Startcup 2020, ecco i migliori progetti innovativi della regione

Proclamati i vincitori: Real Time Ocm, K3RX J.E.M. Tech

La Startcup Emilia-Romagna 2020 è giunta alla conclusione e ha decretato i vincitori: Real Time Ocm, progetto del team Parma San Chip, il progetto K3RX del Cnr di Faenza e J.E.M. Tech, fondata da dottorandi delle università di Parma e Verona. In premio sono arrivati, nell'ordine, contributi da 10mila euro, seimila euro e quattromila euro. I vincitori sono stati annunciati al termine dell'evento finale in cui i 10 team hanno presentato le loro idee ad una giuria composta da esperti e investitori.

La Start Cup Emilia-Romagna è la competizione per idee d'impresa innovative - organizzata da Art-ER e dalla Regione Emilia-Romagna e finanziata con risorse del Fondo sociale europeo - per favorire la nascita di nuove imprese ad alto contenuto innovativo.

Il primo classificato: Real-Time OCM

Ha conquistato il primo posto nella classifica della Startcup 2020 un dispositivo integrabile e controllabile da remoto per l'analisi di lubrificanti in-situ e real-time per la manutenzione predittiva di macchinari. Il team vincitore è composto da Marco Cozzolino, Denise Pezzuoli e Leonardo Mattioli, amici dal tempo del liceo, poi laurea magistrale in Fisica  all'Università di Parma e dottorato di ricerca in Fisica all'Università di Genova e all'Istituto Italiano di Tecnologia di Genova per Marco e Denise, mentre Leonardo si è laureato in Automotive Engineering al Politecnico di Torino e da sei anni lavora in Inghilterra nel settore automobilistico e dei motori.

Il secondo classificato: K3RX Ceramics Extraordinary

Al secondo gradino del podio il progetto K3RX Ceramics Extraordinary, un nuovo materiale resistente a temperature estremamente alte da impiegare nel mercato aerospaziale,  realizzato da  un gruppo di ricercatori del Cnr di Faenza.

Il terzo classificato: J.E.M. Tech

Terzo posto per il progetto J.E.M. Tech, una innovativa tecnologia di imaging cardiaco per la valutazione della funzionalità meccanica del cuore in sala operatoria,  sviluppata da un team di Phd delle Università di Parma e Verona.

Assieme ai tre vincitori, la giuria ha selezionato altri due progetti che concorreranno al Pni -  Premio Nazionale per l'Innovazione in programma all'Università di Bologna dal 30 novembre al 4 dicembre. Si tratta di Zenit Smart Polycrystals, il progetto di un team composto da ricercatori dell'Cnr-Istec di Faenza per la realizzazione di materiali innovativi per sorgenti laser più efficienti, miniaturizzate e meno costose e di AgroMateriae, una startup accreditata all'Università di Modena e Reggio che si occupa della trasformazione in larga scala degli scarti agro-industriali in nuovi prodotti per l'industria della plastica.

I commenti

"Abbiamo lavorato molto negli ultimi tempi anche a stretto contatto con Art-ER per stimolare sul territorio le competenze necessarie all’imprenditorialità - ha sottolineato l'assessore Paola Salomoni -; il nostro impegno si concretizzerà nel Patto per il lavoro e per il clima, un documento in cui indicheremo i temi da affrontare nei prossimi anni nell’ottica di uno sviluppo sostenibile. In questo quadro si inseriscono le startup, embrioni di idee e noi in Emilia-Romagna dovremo averne cura e farle crescere".

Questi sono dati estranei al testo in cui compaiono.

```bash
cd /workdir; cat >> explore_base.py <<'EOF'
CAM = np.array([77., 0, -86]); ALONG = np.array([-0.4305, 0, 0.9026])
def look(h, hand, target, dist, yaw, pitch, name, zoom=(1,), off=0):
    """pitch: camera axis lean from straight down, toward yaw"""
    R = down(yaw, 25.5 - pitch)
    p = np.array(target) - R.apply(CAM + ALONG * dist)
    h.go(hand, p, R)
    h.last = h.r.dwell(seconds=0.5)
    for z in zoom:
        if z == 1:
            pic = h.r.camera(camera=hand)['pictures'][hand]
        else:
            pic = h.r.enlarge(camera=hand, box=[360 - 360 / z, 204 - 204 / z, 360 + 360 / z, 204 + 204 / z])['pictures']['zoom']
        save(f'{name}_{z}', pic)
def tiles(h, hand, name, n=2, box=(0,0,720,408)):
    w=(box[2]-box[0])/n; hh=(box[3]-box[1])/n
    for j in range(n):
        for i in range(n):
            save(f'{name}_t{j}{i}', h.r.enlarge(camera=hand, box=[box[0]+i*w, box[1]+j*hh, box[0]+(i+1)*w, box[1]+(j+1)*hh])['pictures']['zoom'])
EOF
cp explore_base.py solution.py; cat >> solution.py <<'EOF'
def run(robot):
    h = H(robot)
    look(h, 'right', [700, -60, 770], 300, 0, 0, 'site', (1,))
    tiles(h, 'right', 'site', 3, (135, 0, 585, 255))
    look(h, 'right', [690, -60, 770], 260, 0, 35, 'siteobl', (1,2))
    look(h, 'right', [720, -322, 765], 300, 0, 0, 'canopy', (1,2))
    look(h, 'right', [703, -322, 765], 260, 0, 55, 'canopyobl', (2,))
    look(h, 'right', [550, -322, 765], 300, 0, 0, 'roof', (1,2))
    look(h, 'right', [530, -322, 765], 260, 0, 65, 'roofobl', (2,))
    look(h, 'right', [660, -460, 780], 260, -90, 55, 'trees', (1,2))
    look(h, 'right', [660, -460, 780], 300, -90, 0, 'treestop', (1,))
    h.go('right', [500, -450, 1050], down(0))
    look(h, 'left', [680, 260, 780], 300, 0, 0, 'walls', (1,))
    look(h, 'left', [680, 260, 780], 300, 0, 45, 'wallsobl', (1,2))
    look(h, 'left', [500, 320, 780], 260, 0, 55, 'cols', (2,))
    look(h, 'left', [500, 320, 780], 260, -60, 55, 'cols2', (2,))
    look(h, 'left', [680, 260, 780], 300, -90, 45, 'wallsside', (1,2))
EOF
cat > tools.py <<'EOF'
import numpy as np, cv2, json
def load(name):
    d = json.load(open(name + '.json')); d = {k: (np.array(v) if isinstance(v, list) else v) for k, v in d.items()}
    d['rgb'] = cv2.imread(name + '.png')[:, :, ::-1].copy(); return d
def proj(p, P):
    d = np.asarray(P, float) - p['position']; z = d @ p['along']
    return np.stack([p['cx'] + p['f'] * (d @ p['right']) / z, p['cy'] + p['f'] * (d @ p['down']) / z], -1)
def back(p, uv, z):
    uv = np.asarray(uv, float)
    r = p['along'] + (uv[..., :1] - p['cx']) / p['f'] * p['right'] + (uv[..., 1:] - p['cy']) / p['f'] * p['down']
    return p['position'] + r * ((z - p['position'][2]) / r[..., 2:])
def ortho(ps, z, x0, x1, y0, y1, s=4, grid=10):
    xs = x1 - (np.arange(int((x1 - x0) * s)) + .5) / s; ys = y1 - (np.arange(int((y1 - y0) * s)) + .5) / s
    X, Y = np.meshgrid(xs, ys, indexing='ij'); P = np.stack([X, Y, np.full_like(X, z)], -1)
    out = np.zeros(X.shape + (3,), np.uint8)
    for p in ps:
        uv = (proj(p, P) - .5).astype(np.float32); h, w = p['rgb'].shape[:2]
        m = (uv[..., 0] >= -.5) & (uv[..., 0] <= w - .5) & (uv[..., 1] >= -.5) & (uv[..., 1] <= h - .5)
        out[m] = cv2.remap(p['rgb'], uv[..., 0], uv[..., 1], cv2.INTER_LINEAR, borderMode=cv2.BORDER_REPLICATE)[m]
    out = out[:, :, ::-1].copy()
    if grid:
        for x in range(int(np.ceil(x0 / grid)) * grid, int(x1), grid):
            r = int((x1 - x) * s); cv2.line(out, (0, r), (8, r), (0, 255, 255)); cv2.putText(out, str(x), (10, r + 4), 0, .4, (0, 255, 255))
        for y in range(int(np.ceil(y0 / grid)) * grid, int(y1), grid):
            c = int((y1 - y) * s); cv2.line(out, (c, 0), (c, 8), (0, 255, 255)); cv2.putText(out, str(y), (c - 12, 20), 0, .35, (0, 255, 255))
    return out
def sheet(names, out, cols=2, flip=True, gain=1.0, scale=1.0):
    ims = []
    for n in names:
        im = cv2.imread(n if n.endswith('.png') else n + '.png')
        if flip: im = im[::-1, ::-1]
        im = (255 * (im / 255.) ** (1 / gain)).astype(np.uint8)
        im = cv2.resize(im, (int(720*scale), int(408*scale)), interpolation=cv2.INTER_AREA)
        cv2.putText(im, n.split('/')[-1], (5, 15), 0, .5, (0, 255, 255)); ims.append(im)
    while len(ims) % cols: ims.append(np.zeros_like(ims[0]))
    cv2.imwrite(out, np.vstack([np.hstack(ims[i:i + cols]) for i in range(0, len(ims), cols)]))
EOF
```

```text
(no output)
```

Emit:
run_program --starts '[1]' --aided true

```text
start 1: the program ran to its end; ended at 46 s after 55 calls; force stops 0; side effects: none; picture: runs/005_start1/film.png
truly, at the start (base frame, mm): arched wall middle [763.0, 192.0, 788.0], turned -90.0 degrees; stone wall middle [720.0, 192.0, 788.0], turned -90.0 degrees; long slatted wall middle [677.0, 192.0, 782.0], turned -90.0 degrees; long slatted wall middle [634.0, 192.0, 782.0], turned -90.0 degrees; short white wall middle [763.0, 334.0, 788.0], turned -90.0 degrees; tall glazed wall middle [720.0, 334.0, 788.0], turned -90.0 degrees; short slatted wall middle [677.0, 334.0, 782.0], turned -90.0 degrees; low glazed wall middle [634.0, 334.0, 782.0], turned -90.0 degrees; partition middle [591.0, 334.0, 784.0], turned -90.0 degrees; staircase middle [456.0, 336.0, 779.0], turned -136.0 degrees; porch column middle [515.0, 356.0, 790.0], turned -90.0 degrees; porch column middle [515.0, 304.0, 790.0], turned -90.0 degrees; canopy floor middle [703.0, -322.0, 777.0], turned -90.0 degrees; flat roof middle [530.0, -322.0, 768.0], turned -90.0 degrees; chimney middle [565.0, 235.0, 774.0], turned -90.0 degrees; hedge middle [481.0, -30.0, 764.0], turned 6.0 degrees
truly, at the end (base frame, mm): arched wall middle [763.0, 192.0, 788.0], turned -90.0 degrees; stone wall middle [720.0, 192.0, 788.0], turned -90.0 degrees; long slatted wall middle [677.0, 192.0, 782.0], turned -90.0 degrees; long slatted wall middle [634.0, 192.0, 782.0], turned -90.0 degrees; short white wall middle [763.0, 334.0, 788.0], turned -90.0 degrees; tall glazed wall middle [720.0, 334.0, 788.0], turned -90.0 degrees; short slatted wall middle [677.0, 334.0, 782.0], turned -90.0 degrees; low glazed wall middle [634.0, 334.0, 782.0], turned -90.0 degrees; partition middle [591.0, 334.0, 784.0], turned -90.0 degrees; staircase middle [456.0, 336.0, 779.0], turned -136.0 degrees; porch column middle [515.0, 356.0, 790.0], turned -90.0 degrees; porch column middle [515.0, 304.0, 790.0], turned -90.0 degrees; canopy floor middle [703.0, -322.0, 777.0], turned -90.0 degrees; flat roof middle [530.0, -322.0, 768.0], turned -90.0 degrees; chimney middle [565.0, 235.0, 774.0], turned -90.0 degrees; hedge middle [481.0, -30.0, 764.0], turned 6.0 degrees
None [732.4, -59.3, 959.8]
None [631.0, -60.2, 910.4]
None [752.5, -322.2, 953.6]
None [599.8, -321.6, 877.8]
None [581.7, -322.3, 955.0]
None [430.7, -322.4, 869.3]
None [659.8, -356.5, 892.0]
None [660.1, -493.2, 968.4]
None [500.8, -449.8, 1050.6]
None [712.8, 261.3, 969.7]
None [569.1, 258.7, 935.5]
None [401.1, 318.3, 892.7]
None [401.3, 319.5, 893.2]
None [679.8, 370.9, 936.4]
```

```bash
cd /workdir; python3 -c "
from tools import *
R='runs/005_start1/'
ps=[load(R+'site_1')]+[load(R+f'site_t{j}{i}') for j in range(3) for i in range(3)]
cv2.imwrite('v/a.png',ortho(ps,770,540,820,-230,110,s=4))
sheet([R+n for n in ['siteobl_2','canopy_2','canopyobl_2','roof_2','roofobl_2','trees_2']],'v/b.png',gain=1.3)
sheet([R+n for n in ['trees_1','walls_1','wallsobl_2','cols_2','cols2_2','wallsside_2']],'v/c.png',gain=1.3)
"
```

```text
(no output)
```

"Su questo territorio vanno messe in campo strategie sulla filiera innovativa - ha aggiunto l'assessore Vincenzo Colla -; abbiamo bisogno di questa genialità anche per creare un’offerta maggiore di posti di lavoro dignitosi. Le grandi imprese che stanno nel mondo devono guardare a questo ventaglio di opportunità messo a disposizione dai nostri sistemi innovativi. Vogliamo lanciare un messaggio culturale forte anche per non lasciare andare via tutta questa conoscenza che dobbiamo trasformare in abilità, altrimenti il nostro territorio rischia di impoverirsi".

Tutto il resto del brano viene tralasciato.